As they headed for the outcrop, they saw, round the other side, the body of a huge pale toad-like beast, larger than an elephant. It lay slumped by the rock, glassy-eyed, its side torn open by shrapnel, its rib cage shattered, allowing its viscera to slop out onto the ground.
As Atkins watched, an urman stepped forth from the bloody cavity, stripped to the waist, covered in encrusted blood and gore. To the accompaniment of hundreds of scissoring mandibles, the warrior hefted the creature’s heart above his head and threw it to the ground. Covered as he was with blood and viscera, it was hard to make out details, but Atkins could see that the warrior was bare-chested apart from some sort of harness.
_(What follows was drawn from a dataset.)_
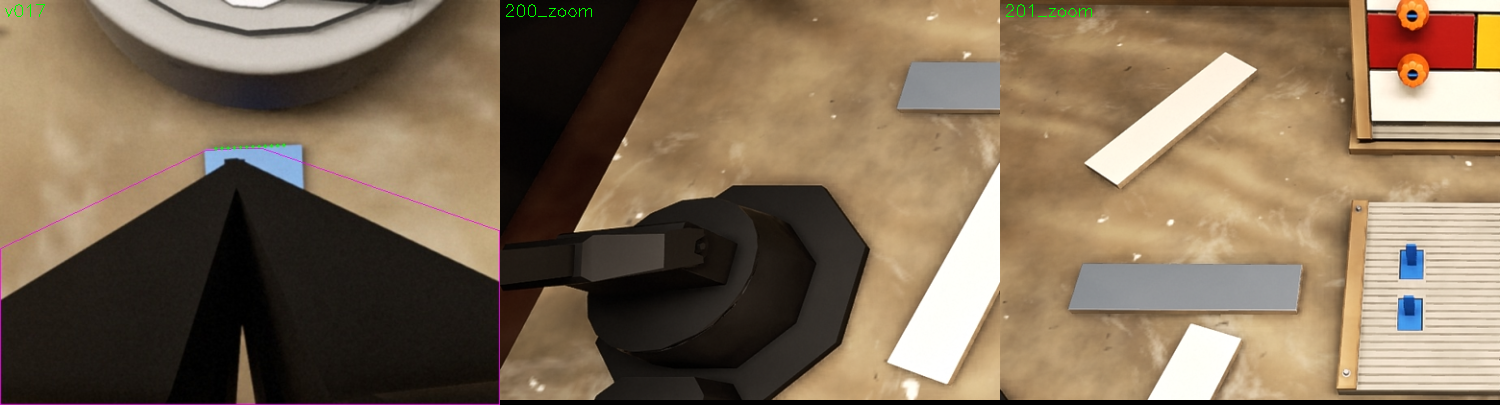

Around his neck, he wore a collar hung with small round adornments. The only clothing he wore were trousers tucked into knee-length boots, and he carried two long knives, their straight blades dripping with a dark ichor. He glared up at the watching chatts with contempt as he wiped the knives clean on his trousered thighs before thrusting them into loops hanging at his waist.
“Bloody hell,” said Gutsy, aghast. “And I thought I was a butcher.”
“We could do with a few men like that,” said Pot Shot. “Let’s hope he’s friendly.”
The warrior ignored them and began searching the bodies of the dead Fusiliers nearby.
“Oi, mate, fuck off!” warned Gazette, lifting his rifle and sighting him as they edged towards the outcrop.
Crouching over the body, the bloodied warrior turned his blood-grimed face towards the Fusiliers, white teeth clenched in a snarl as he glared at them with undisguised contempt. He continued to search the dead man, going through his pockets and webbing, extracting a paybook, bullets and a grenade, before ripping the identity disc from his neck, like a trophy.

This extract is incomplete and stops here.